To make sure that the recorded material is actually teaching something, try this:

  • Schedule a face-to-face meeting with a volunteer who has finished listening to the recording and discuss it. Or ask an experienced volunteer to conduct this debriefing.
  • Develop a worksheet that requires the volunteer to fill in the blanks or select correct responses while watching or listening to the recording. Ask for things that someone would only know by actually watching the recording.
  • Afterwards, give a quick written “quiz” on the materials (on paper or online). This can actually be fun, if you present it as different from school exams!

The second flexibility option is especially important if you have been trying hard to recruit new volunteers who come to you with key skills. If you have a professionally trained or experienced applicant, don’t put him or her through the same preparation you would give a total novice. No one is too skilled or too important not to benefit from an orientation to your organization, or from a tour of the facility, or from solid instructions on how to do certain tasks according to your procedures. But that does not mean having to sit through 40 hours of a canned curriculum!

Develop ways to test the knowledge base of a new volunteer:

  • Ask for a demonstration of the applicant’s abilities. This might be a trial run, a portfolio of previous work, or handling a limited project with an experienced volunteer as a partner/mentor.
  • Develop a case study of a typical situation that the volunteer might encounter and ask her or him to describe how it might be handled.
  • If you have developed worksheets or quizzes as just described above, ask the applicant to complete them without watching the recordings and see if the answers are correct.

The point is to encourage, not insult, competent volunteers. You can certainly invite them to attend any training sessions that are scheduled, but be flexible in letting skilled people get to work as quickly as possible.

Be an Advocate and Be Brave

The bureaucratic obstacles we’ve been discussing here can strangle a volunteer program – and they’re not much fun for employees or clients, either.

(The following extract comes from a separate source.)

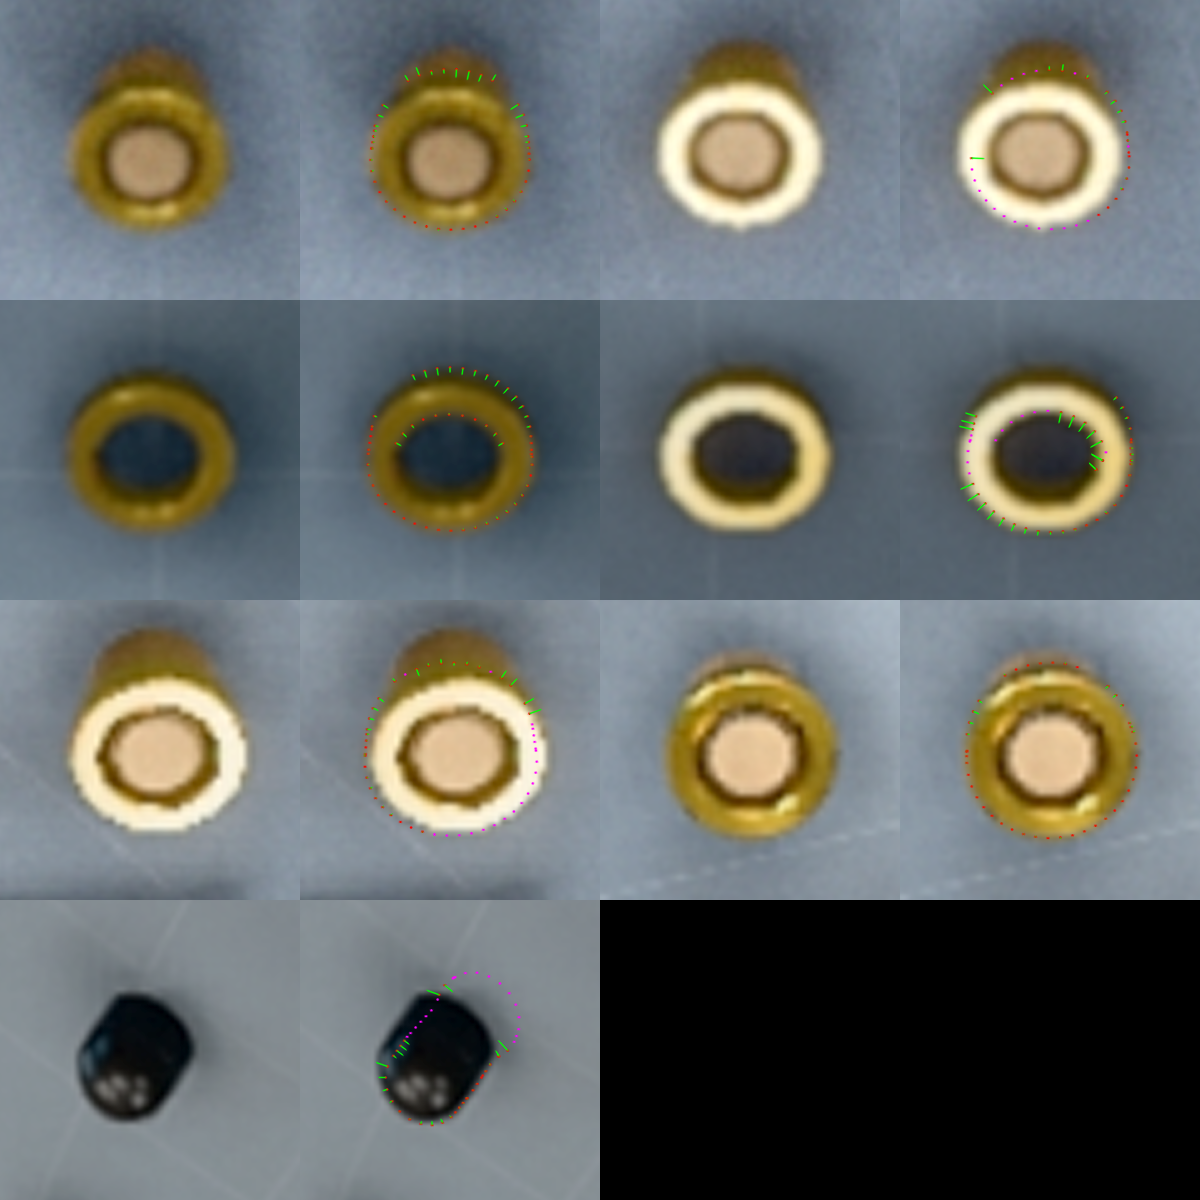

They are indicative of institutions, which need volunteers to inject some liveliness and out-of-the-box thinking. That’s why it’s popular these days to talk about “entrepreneurial” volunteers. Always remember that in every community you can find mavericks who are trailblazing totally new way of doing things, usually in all-volunteer activist groups.

Historical progression sometimes occurs through alternating shifts in philosophy and approach. Karl Marx made this concept famous through his notion of “thesis” countered by “antithesis” and then leading eventually to “synthesis.”

For the past 15 years, volunteer management has moved steadily toward the creation of administrative processes meant to counter the loose management practices of the past. In many ways, this new system is the direct antithesis of the old, intended to counter some of the problems that arose from not having procedures and rules. But, like all solutions, what we have done is not perfect. And like most solutions, it can be taken too far.

Maybe it’s time to make sure we don’t go so far in one direction that we abandon the good points of what came before. Is somewhere out there the synthesis of styles that we now need? It ought to be possible to fight both for client safety and for innovation.